De Wit began his art studies at age 9 as an apprentice to Amsterdam painter Albert van Spiers, with whom he stayed until age 13. He continued his studies in Antwerp with the financial support of his uncle, an art dealer. De Wit attended the Royal Academy in Antwerp from 1711 to 1713 and in that time honed his drawing skills and began his lifelong study of Peter Paul Rubens, whose works could be found in religious and public buildings throughout that city. Rubens remained the single most influential artist for de Wit. De Wit made copies of many of Rubens’s works, notably Rubens’s ceiling paintings in the Jesuit church in Antwerp, now St. Carolus Borromeus Church. His original set of copies was destroyed by fire in 1718, though de Wit made a second, more-finished set that was later reproduced as engravings. Over his lifetime, he amassed a large art collection, including numerous works by Rubens, some by Anthony van Dyck, and others by Dutch and Flemish contemporaries and old masters. In 1713 de Wit joined the Antwerp Guild of St. Luke.

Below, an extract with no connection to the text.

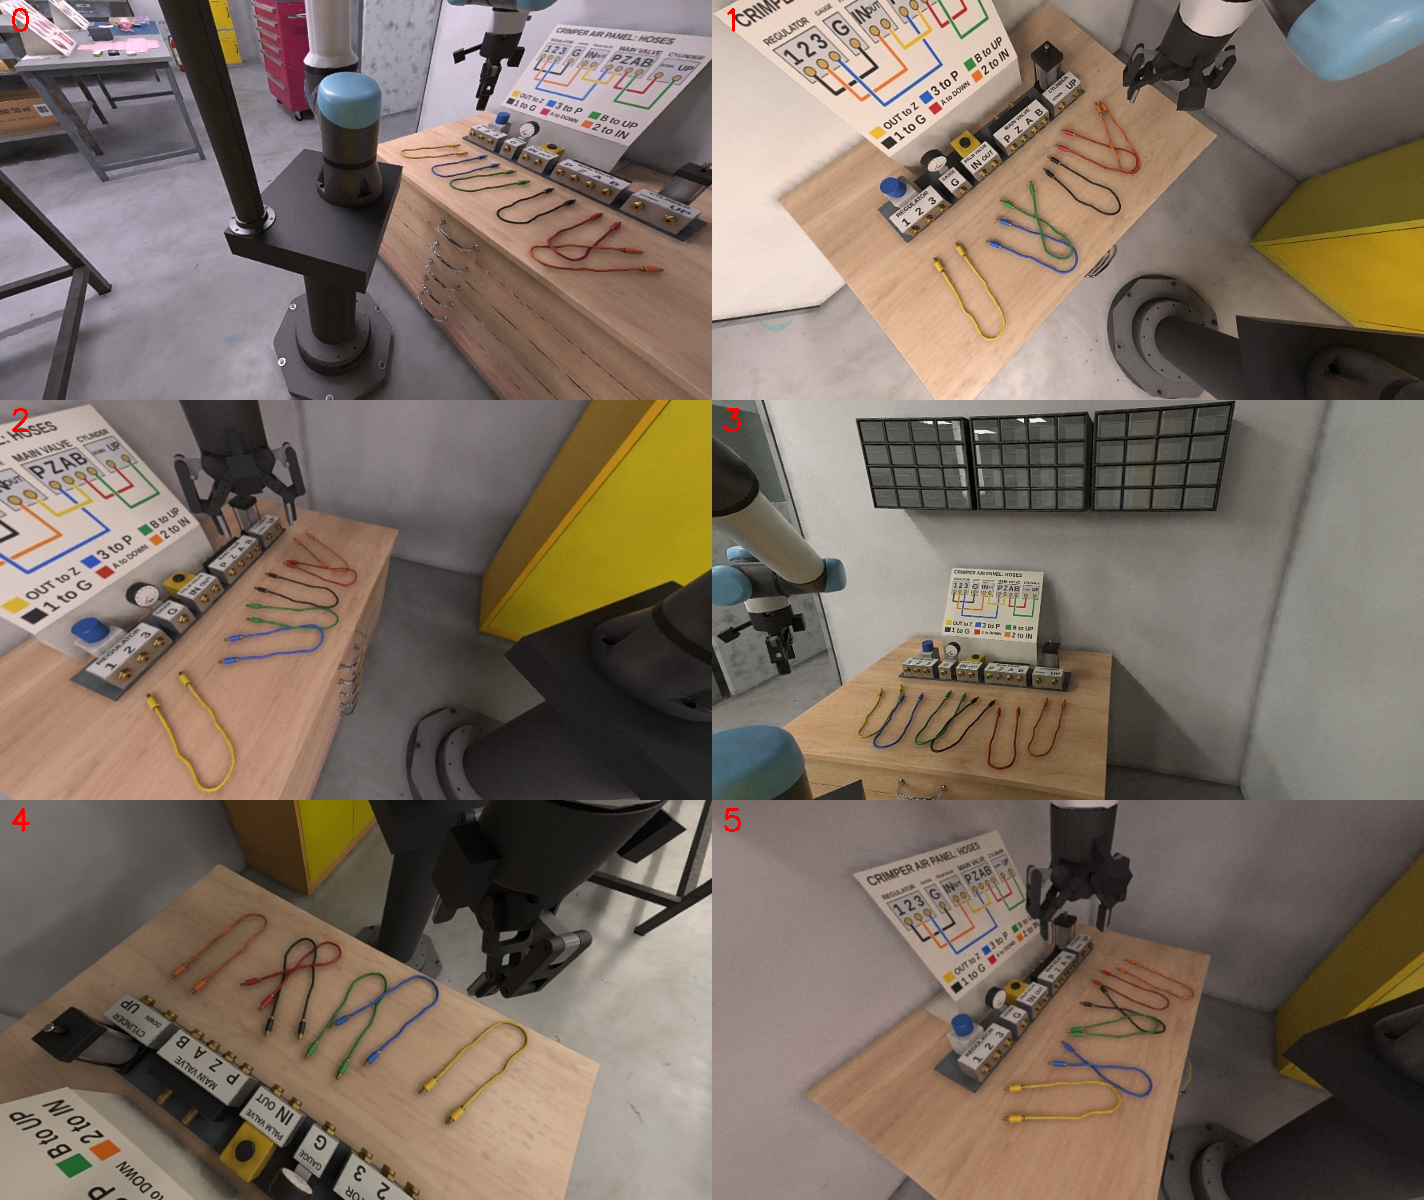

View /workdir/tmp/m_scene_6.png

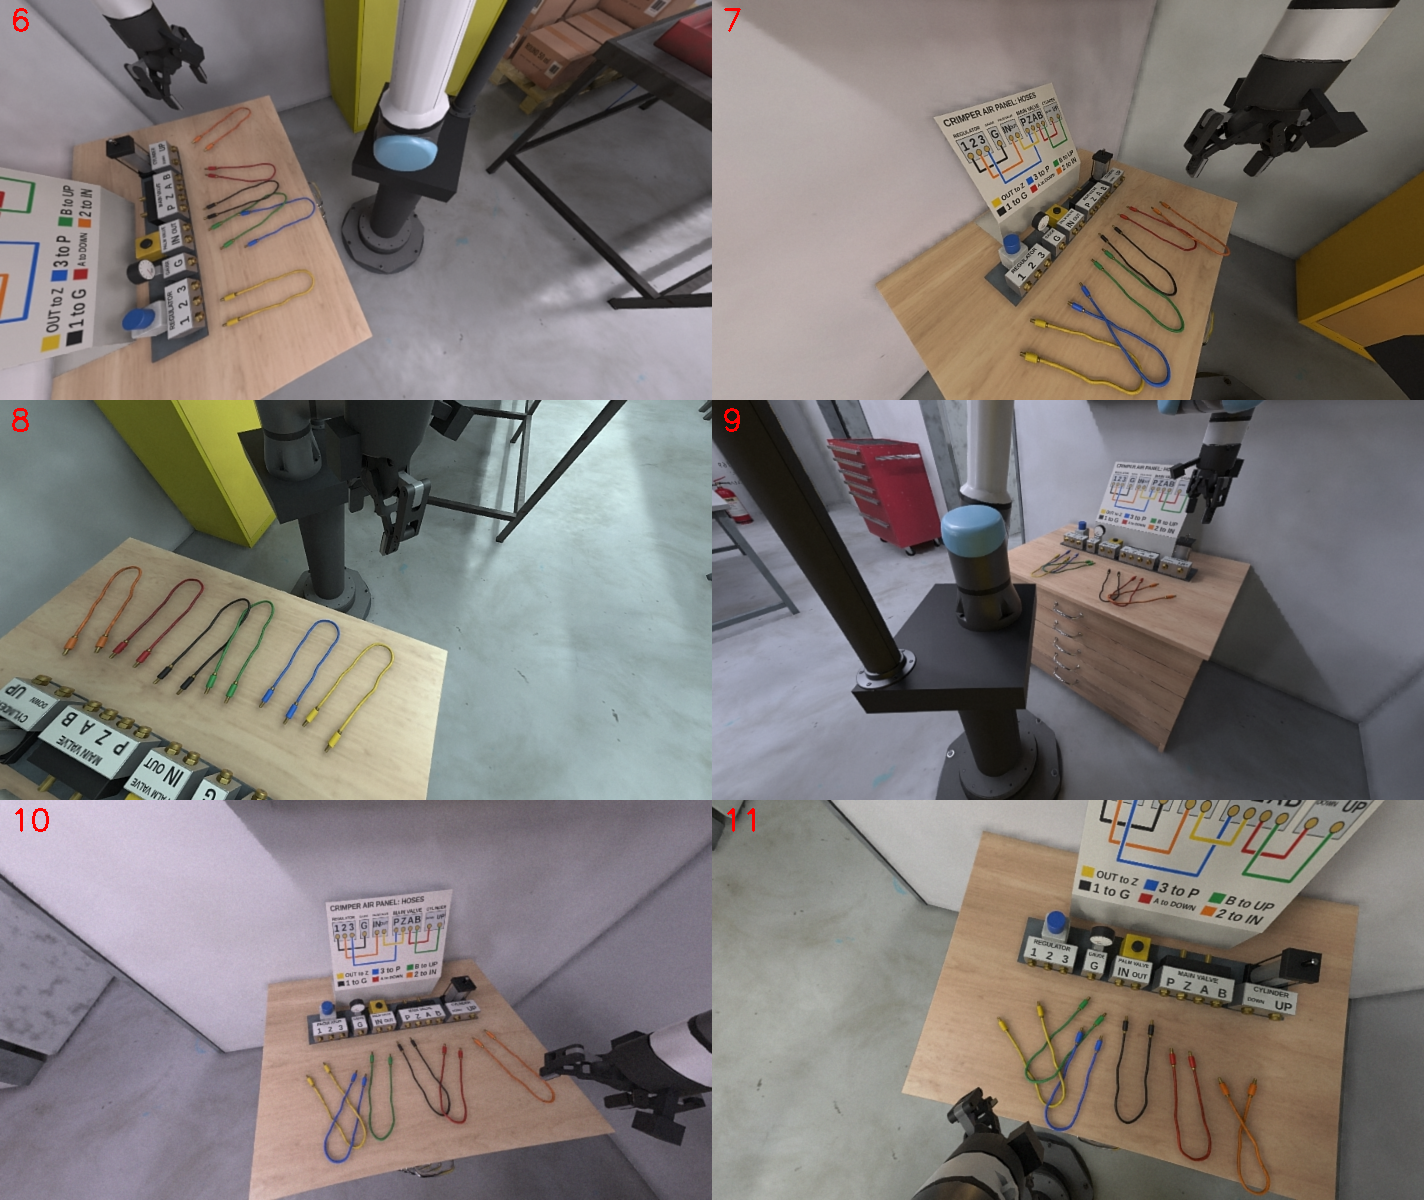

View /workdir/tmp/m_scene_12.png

About 1715 de Wit returned to Amsterdam, where he forged an important relationship with Father Aegidius de Glabbais, a Roman Catholic priest of the schuilkerk, or hidden church, of Moses and Aaron. In 1716 and over the next few years, he painted several works, including an altarpiece for the Moses and Aaron schuilkerk, an altarpiece titled Baptism of Christ for Het Hart schuilkerk, now Museum Ons’ Lieve Heer op Solder, and a portrait of Father de Glabbais in 1718.

From the 1720s onward, de Wit enjoyed a steady stream of commissions, public and private. He created many ceiling and wall paintings into which he incorporated grisaille, gray and white paintings that give the illusion of three-dimensionality, or bas-relief. He called his grisailles “witjes” - a play on the Dutch word for “white” and his surname. Notable interiors include the Amsterdam Town Hall, now the Royal Palace, which he decorated with the monumental painting Moses Choosing the Seventy Elders,1737, and some 13 grisaille paintings of subjects from the Hebrew Bible. In 1738 he decorated the Alderman’s Hall of the Old Town Hall of The Hague with a ceiling painting framed by allegorical putti (Freedom, Industry, Temperance, and Fortitude) done in grisaille in the four corners. Other important works by de Wit were interior paintings for private residences, such as his series of five paintings of the story of Jephthah at the Amsterdam address Herengracht 168, a residence that in the twenty-first century operates as a theatre museum. Other private commissions include Flora and Zephyr, 1743, and Apollo and the Four Seasons, 1750, both created for homes along the Herengracht canal in Amsterdam. Drawings and oil studies for his interiors as well as canvases no longer in situ are found in collections throughout Europe and North America.

Extant Painting

Vanitas is an oil on canvas painting affixed to a masonite board and may have been originally commissioned as a wall accoutrement.  The canvas edges are heavily eroded and craquelure and crazing is apparent throughout the work. Oval in shape, the painting is 12 1/2 inches in height and 9 inches in width or 32 cm by 23 cm. Signed J de Wit in usual motif of the artist and below dated 1732, both center left on the painting.  The painting blacklights with minor retouch.

Provenance

The painting was acquired in or about 1910 by G.N. Northrop, Esq., a West Roxbury, Massachusetts attorney and subsequently by decent to family members until 2017 when it was acquired from Skinner Auctioneers in Boston in 2017 by The Mifflin Smith Collection. Northrop held an extensive fine art collection, inclusive of, an one example, Joaquin Sorolla y Bastida’s La Concha Beach, San Sebastián, 1906, held by the Clark Art Institute since 1984.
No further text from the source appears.